Now it’s become a stage for experimentation with the latest advertising technologies.

Ad technologies these days revolve around brands making the jump from intrusion to permission by being invited onto your most personal of computers, your smartphone. The barrier here is your own laziness: how do marketers get you to “pick up their flyer”?

The SoLoMo podcast‘s Cory O’Brien tipped me off to the crazy things Shazam had planned for the big game.

Almost half of the Super Bowl TV advertisers will be Shazam-enabled with several Fortune 100 brands choosing Shazam to add interactivity to their ads or sponsor key game elements. When people use Shazam to tag ads from the following brands, they will unlock exciting offers and content.

How is interactivity being “added” by the Shazam app? The process is called “audio tagging” and it’s extremely similar to QR code functionality, but it uses aural cues—sounds your phone can hear—instead of a physical barcode your phone can read visually.

Mindblowing enough, but to my mind Shazam’s audio tags still present the same challenges QR codes: they need the user to

  • download and activate software
  • understand what to do & when to do it (requiring visual cues, explanations, etc)
  • platform restrictions (operating system, phone quality, signal clarity & other compatibility issues)

If QR codes had’ve caught on with anyone but marketers, mobile tagging may have settled down to a commonplace activity, like it was in Japan in the last decade.

Instead, innovation is pushing past the phone’s eyes and taking advantage of its ears.

The burgeoning audi tag space—potentially a huge component in social tv—isn’t owned by Shazam. An app called SonicNotify can generate machine-audible tones to deliver second-screen content at concerts, in stores and anywhere your phone might be.

SonicNotify works both with software—your iPhone can be the sound-generator at an event—or with physical beacons that make noise until their batteries die (think “beacon taped to a light standard guerilla-style”).

The nifty—or terrifying—or annoying—thing about SonicNotify is that you don’t have to launch an app to receive content. As long as the SonicNotify SDK is built into an app that’s running in the background or loaded from a previous run, content comes through.

“Content”, much like with QR codes, means anything your phone can do—dial a number, visit a web page, receive a text message, activate GPS, play a video. There’s a lot of creative potential there, for marketers and probably more nefarious persons.

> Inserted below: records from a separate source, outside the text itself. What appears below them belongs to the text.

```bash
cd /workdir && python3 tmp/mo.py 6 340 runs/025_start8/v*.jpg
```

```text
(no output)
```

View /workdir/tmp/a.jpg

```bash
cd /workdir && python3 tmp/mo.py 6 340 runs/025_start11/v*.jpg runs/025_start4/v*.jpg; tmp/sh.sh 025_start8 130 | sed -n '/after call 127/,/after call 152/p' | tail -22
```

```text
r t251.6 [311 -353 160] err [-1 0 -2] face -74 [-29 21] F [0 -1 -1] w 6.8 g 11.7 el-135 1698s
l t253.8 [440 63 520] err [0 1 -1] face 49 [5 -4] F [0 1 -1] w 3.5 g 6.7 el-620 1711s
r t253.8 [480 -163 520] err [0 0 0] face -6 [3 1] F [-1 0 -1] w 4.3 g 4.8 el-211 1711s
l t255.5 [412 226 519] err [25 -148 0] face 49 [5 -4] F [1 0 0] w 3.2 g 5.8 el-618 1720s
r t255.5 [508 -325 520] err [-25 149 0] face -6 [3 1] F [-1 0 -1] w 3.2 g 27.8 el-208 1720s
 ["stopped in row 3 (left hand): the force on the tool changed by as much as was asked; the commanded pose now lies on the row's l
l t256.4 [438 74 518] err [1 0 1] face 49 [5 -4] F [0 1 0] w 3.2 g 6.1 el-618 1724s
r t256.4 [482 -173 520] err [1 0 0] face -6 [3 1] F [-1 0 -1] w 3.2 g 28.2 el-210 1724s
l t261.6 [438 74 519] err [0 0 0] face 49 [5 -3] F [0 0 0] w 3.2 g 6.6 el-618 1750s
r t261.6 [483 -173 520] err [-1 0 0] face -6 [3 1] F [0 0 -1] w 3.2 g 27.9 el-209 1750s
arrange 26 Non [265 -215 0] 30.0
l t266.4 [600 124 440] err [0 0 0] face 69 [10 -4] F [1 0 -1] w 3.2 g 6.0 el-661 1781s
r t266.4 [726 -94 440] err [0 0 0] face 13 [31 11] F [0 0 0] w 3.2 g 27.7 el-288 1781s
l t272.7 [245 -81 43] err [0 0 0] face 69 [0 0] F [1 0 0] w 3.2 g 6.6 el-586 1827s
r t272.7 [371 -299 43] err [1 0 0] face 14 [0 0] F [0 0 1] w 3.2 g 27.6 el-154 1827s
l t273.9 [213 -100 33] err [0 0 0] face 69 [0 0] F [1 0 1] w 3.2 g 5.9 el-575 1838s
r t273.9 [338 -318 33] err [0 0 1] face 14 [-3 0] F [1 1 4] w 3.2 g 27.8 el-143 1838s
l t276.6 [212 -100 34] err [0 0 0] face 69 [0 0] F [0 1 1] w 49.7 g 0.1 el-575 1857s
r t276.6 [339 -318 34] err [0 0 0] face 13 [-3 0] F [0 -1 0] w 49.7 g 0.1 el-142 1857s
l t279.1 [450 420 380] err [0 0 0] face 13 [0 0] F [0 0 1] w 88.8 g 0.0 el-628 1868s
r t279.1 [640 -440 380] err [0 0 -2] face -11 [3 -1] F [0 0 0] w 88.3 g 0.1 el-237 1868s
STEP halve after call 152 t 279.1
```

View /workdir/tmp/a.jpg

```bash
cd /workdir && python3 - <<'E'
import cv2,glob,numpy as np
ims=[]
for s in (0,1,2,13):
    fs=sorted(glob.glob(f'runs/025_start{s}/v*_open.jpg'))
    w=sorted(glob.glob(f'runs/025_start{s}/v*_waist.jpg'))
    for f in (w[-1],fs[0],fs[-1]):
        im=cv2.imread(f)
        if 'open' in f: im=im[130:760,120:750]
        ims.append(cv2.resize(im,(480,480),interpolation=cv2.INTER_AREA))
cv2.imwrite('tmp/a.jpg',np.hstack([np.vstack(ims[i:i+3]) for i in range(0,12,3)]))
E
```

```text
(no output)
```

On the bright side, this technology overcomes the user confusion-apathy-and-laziness issues of QR codes AND the short range, hardware-dependant issues of RFID. The only smoother delivery I can imagine is if the software were integrated directly into the phone’s OS (long a fantasy for QR code readers embedded in phone camera software).

A few creative ideas for audio tags, technology pending:

  • Radio DJs could send listeners to contests or to vote on what song to play next
  • Retail stores could deliver coupons for nearby items
  • Bands could link to the iTunes store during shows so fans can buy their tracks
  • Nonprofits could ask for donations in areas directly affected by the problem they’re solving
  • Restaurants could broadcast specials & happy hour discounts
  • Filmmakers could push trailers and second-screen content like SideShows
  • TV producers could link to episodes to purchase on the iTunes store or webisode content online

There’s a powerful convergence of location and context with audio tag technology that has a ton of potential, if the experience ends up being delivered smoothly. Time will tell if this more frictionless hardlink catches on.